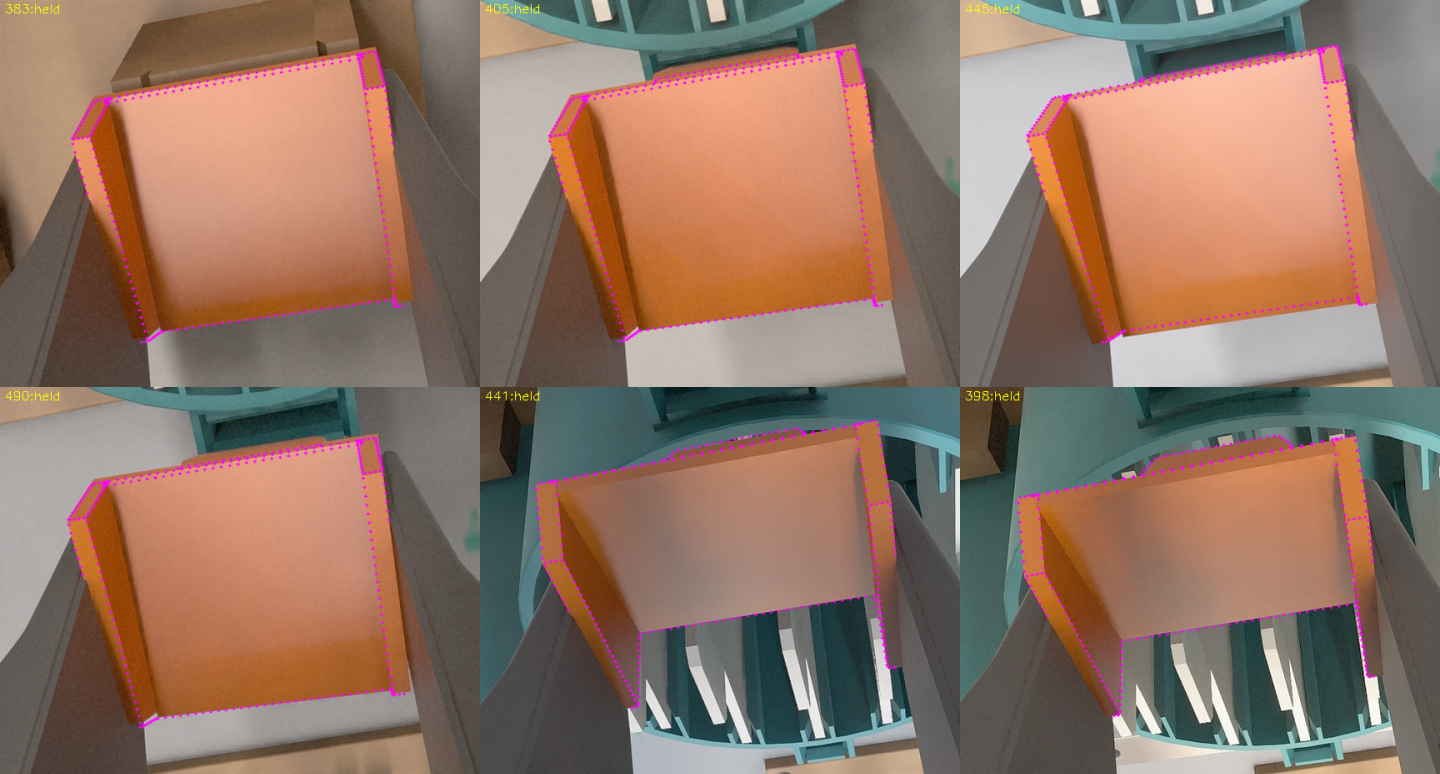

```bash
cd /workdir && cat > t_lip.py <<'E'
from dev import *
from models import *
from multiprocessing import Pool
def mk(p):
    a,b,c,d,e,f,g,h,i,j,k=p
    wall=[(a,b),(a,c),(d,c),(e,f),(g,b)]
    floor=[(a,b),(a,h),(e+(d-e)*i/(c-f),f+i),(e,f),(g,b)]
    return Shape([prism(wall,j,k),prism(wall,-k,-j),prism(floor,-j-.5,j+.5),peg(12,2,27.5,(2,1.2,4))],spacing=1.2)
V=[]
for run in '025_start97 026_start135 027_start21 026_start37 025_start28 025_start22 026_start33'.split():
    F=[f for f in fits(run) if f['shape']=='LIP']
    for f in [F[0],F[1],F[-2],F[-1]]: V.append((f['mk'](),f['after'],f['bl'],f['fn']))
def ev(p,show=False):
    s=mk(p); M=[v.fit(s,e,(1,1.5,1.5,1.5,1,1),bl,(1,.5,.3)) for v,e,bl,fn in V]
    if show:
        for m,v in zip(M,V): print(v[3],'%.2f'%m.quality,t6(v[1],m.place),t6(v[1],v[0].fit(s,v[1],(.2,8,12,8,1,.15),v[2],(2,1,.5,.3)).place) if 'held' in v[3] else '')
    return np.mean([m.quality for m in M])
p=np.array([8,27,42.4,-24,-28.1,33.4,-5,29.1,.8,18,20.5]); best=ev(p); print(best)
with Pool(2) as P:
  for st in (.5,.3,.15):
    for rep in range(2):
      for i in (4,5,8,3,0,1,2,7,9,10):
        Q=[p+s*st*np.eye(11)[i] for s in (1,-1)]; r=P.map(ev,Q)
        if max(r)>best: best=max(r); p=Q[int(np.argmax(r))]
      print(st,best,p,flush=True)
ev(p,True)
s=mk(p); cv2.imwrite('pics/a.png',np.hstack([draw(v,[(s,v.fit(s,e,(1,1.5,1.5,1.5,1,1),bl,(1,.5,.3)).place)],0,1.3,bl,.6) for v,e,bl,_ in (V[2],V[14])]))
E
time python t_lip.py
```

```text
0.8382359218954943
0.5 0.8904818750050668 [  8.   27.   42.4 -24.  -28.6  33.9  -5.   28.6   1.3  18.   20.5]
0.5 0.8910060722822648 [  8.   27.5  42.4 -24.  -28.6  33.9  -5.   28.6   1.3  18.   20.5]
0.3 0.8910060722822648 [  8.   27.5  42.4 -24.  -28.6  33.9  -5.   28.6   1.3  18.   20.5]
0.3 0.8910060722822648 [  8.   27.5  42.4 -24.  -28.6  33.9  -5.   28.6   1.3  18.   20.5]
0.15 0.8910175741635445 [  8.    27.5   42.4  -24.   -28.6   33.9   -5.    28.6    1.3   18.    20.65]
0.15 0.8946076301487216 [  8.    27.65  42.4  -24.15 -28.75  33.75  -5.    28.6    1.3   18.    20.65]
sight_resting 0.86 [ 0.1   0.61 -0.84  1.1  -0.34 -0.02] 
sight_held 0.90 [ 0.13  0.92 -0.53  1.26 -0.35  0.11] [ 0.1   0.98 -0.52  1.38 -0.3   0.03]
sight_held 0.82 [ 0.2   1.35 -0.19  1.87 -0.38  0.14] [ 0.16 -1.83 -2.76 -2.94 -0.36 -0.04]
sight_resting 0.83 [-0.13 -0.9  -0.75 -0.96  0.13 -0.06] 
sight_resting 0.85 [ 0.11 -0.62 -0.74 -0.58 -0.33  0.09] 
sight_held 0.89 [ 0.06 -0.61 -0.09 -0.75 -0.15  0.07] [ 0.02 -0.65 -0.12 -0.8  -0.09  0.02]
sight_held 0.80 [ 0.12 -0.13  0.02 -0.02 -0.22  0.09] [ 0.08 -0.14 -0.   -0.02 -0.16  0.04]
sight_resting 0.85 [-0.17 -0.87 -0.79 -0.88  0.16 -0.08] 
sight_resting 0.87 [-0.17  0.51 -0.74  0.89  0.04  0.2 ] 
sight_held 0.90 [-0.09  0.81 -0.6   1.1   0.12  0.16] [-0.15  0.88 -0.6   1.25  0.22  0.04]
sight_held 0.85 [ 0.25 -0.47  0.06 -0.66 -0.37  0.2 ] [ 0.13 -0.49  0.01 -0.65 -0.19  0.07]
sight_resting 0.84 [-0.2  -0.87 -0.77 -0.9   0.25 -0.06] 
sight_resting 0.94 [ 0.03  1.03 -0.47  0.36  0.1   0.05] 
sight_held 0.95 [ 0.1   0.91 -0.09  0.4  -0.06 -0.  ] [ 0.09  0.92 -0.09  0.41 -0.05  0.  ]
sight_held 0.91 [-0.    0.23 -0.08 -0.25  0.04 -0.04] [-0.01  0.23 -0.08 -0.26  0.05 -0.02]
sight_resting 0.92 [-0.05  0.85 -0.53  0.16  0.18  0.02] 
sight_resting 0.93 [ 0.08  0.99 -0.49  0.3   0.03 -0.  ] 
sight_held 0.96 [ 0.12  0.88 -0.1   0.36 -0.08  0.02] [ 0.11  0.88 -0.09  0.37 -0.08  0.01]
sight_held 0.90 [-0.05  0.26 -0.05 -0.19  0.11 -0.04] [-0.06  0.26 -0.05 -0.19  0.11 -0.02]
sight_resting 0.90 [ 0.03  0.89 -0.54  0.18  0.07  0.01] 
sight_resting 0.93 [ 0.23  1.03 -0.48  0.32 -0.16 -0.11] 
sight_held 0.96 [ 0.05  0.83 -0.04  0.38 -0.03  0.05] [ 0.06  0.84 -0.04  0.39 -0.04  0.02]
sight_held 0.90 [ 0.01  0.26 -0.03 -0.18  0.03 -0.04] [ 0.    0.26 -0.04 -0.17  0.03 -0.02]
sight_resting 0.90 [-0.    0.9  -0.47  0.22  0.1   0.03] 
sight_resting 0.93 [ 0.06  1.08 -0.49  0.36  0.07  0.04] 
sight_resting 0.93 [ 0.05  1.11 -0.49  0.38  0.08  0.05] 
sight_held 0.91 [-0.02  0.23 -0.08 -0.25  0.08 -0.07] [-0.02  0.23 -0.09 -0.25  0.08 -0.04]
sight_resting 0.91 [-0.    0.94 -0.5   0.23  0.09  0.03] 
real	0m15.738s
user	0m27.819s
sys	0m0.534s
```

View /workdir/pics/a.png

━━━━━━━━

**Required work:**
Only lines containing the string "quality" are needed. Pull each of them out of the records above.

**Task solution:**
        for m,v in zip(M,V): print(v[3],'%.2f'%m.quality,t6(v[1],m.place),t6(v[1],v[0].fit(s,v[1],(.2,8,12,8,1,.15),v[2],(2,1,.5,.3)).place) if 'held' in v[3] else '')
    return np.mean([m.quality for m in M])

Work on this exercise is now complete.